National Post Restaurant Review July 4 2009 MID YEAR RATINGS

Where to Eat First In Toronto…

Food’s taking a beating in the recession and mother nature ain’t helping. David Cohlmayer of Cookstown Greens, a major source for local produce,  reports that erratic spring weather is playing havoc with the availability of his hot-weather crops.

Prices are rising with significant impact on restaurants..  The city’s fresh,local, organic pioneer Jamie Kennedy is retrenching, his signature place Jamie Kennedy Wine bar is for sale and he’s downscaled to sandwiches at JK at the Gardiner.

The emphasis now has shifted to cooking, the name of the game is prix fixe. I wonder whether it’s necessary to have the Summerlicious program, which started on July 3. Instead of putting restaurants through the Summerlicious boot camp, why didn’t the city just promote the restaurants directly? At this time,  restos don’t need sales hounds but customers committed to eating well.

The good news is that when I went to give midyear rating to city restos, I found a heartening trend – quality is up.

My picks for a great night out. First the four restaurants which define for me Toronto’s gastronomic character. They’re all chef –owned (or co-owned) which makes them more personal and distinct from restaurants owned by groups.
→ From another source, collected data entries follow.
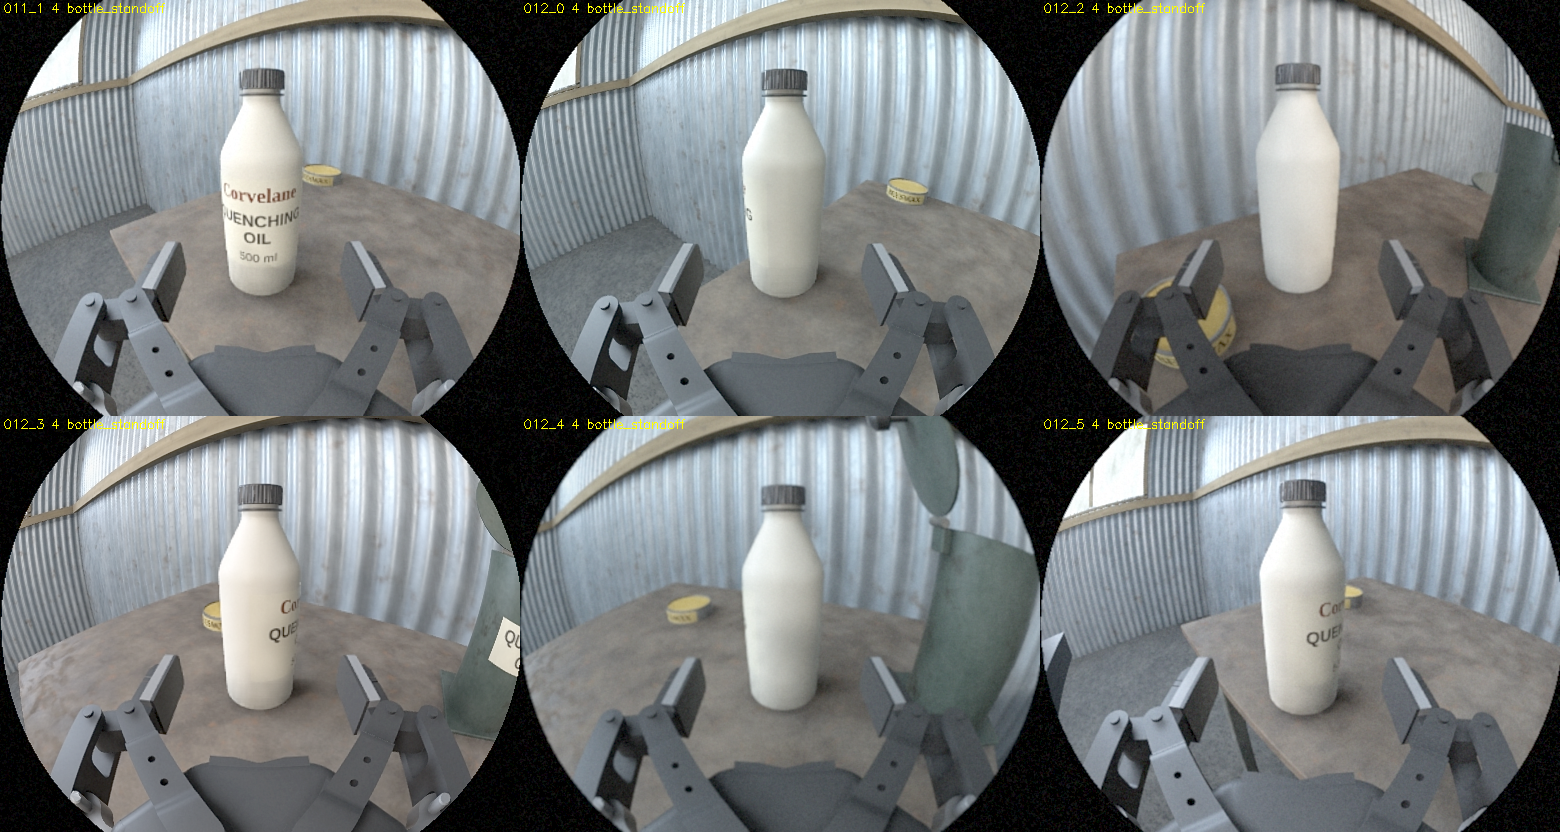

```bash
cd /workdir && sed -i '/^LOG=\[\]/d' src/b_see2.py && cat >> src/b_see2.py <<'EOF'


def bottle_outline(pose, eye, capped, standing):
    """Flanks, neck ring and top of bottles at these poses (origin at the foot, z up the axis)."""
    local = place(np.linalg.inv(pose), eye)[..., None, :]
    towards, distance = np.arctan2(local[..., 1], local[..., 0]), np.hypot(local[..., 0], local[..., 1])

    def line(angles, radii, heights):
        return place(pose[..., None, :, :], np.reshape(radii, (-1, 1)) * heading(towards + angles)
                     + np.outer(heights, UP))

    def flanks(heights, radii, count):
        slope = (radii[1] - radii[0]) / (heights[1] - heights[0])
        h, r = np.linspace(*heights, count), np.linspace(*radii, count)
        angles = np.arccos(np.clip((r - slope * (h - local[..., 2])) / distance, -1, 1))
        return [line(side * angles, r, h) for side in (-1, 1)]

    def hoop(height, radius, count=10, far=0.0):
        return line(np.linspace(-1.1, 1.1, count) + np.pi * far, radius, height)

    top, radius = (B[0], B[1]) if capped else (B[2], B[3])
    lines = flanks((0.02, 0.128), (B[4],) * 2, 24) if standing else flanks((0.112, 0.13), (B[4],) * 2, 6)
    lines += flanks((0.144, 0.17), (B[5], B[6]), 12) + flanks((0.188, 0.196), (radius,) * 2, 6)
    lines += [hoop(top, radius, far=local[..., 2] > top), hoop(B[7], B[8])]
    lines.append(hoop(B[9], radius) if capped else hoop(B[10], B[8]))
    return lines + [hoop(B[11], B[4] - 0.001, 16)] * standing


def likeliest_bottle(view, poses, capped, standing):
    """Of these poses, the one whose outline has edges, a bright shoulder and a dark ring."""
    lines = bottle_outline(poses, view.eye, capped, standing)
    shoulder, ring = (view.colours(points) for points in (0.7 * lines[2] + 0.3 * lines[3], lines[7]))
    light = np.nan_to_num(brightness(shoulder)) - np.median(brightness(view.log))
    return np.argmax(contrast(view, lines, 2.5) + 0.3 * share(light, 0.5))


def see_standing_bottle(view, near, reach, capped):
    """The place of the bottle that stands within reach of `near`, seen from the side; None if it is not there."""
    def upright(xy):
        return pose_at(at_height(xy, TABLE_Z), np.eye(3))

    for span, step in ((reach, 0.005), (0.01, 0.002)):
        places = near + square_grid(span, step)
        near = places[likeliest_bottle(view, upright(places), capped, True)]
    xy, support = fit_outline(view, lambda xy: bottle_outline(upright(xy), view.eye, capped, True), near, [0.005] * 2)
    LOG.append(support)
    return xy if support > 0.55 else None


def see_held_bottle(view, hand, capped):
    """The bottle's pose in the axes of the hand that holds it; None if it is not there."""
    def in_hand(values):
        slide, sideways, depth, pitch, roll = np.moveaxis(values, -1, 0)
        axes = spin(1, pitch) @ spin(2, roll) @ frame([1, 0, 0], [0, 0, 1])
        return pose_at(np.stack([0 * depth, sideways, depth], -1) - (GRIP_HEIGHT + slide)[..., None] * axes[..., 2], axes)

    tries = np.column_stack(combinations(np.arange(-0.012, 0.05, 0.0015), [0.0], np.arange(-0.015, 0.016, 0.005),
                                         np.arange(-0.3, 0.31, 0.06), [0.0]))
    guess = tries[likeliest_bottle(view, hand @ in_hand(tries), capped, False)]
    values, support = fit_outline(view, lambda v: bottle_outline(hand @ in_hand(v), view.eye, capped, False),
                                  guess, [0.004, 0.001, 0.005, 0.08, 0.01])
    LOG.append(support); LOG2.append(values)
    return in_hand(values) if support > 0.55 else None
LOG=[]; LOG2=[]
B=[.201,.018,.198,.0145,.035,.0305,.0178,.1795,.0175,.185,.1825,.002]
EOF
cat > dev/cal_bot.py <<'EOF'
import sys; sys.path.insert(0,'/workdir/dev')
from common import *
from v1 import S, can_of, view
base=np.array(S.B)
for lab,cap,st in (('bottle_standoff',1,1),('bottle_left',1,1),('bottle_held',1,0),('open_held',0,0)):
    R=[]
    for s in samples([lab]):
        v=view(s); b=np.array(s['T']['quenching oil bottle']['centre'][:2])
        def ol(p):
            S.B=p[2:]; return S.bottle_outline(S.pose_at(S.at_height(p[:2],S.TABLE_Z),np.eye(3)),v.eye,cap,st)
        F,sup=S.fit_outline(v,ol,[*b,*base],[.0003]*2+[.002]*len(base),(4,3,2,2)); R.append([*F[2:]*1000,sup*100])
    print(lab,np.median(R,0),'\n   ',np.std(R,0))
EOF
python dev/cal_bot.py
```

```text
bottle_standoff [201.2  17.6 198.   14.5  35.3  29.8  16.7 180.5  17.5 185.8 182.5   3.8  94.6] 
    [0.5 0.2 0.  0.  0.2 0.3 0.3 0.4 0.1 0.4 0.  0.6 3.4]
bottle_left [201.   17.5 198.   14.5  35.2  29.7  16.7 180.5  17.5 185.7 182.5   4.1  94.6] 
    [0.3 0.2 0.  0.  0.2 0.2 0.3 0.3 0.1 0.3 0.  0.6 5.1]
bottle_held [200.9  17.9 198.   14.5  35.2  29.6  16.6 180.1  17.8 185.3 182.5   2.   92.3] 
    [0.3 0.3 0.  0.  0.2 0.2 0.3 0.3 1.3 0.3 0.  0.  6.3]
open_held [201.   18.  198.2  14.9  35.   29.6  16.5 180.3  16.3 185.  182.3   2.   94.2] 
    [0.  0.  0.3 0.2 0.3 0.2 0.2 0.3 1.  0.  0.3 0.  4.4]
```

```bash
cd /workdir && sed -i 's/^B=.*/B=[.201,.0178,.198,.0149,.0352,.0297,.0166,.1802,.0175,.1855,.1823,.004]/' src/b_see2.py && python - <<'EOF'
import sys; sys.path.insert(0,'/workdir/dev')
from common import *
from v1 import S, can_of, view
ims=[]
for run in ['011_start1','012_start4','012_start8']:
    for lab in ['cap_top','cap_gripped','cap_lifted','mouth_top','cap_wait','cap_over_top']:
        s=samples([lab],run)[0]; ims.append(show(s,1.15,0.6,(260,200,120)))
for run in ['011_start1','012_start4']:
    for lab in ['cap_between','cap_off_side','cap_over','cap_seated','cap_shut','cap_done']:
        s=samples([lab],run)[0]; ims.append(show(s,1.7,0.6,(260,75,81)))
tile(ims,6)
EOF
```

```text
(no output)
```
Madeline’s. 602 King W. 416 603 2205

Domenic Amaral (inspired by Susur Lee) is maestro of the most creative cooking shop in town, a large menu of shared plates that ranges deliciously across the range of Eurofusion with Asian tweaks. The crispy Cornish  hen  is non pareil, crunchy without, moist within. $17

Didier. 1496 Yonge Street 416 925-8588 A city without a classic French place is hardly a food city. Didier Leroy, recently named a Maitre Cuisinier de France for his Escoffier-inspired menu,  flies the flag with panache. A perfect handcut steak tartar is part of the nightly $68 Prix Fixe dinner.

Mistura. 265 Davenport Road  416 515-0009  Skip the shrink and go to showman (Food Channel) Massimo Capra’s comfort zone for a menu of rich even riotous dishes- handcut spaghetti  Nova Scota Lobster, zenzero, diced tomato, leeks, garlic and scallions $22.

Colborne Lane. 45 Colborne St 416 368-9009 Claudio Aprile’s personal take on techno-emotional stream of consciousness is an inspiring jolt to conventional Toronto. Big hit: Tea smoked squab breast, squab confit, foie gras croquette, date and chocolate sauces, cocoa crumbs, brussel sprouts. $33
Stalwarts

Scaramouche. One Benvenuto Place 416-961-8011. Great view plus Keith Frogett’s skilful presentation of mod Canadian .Pasta Bar winner is grilled provimi calf’s liver $26. Lobster festival til July 30.

Nota Bene. 180 Queen St W,416 977 6400

Yannick Bigourdan and chef David Lee’s affordable Splendido (they’ve sold the original fleshpot)  a conventional, MOR menu with glossy service, a great après work scene, known for  Lee’s 9/oz wagyu beef burger & foie gras  with frites, 41,

Pangaea. 1221 Bay Street (416) 920-2323
A congenial midtown kharma is showcase for lite healthy menu designed by FLO,fresh,local,organic,Martin Kouprie.  Currently, wild salmon is available, on  shiitake mushrooms, water chestnuts,  ginger and bok choy, lime–caramel sauce 40.95

Newbies

LG3 2177 Yonge Street,416-487-9900
Young turk Daniel Perretta spent l8 months at Chicago’s Alinea, the US’ techno-emotional outpost, and has come back with the toolkit. Like Olive Oil rocks (in organic mache $13) and a ball of ginger carrot soup with candied cilantro and freeze dried coconut that literally explodes in your mouth. Also Spain’s Pate Negra, unctuously rich ham $18.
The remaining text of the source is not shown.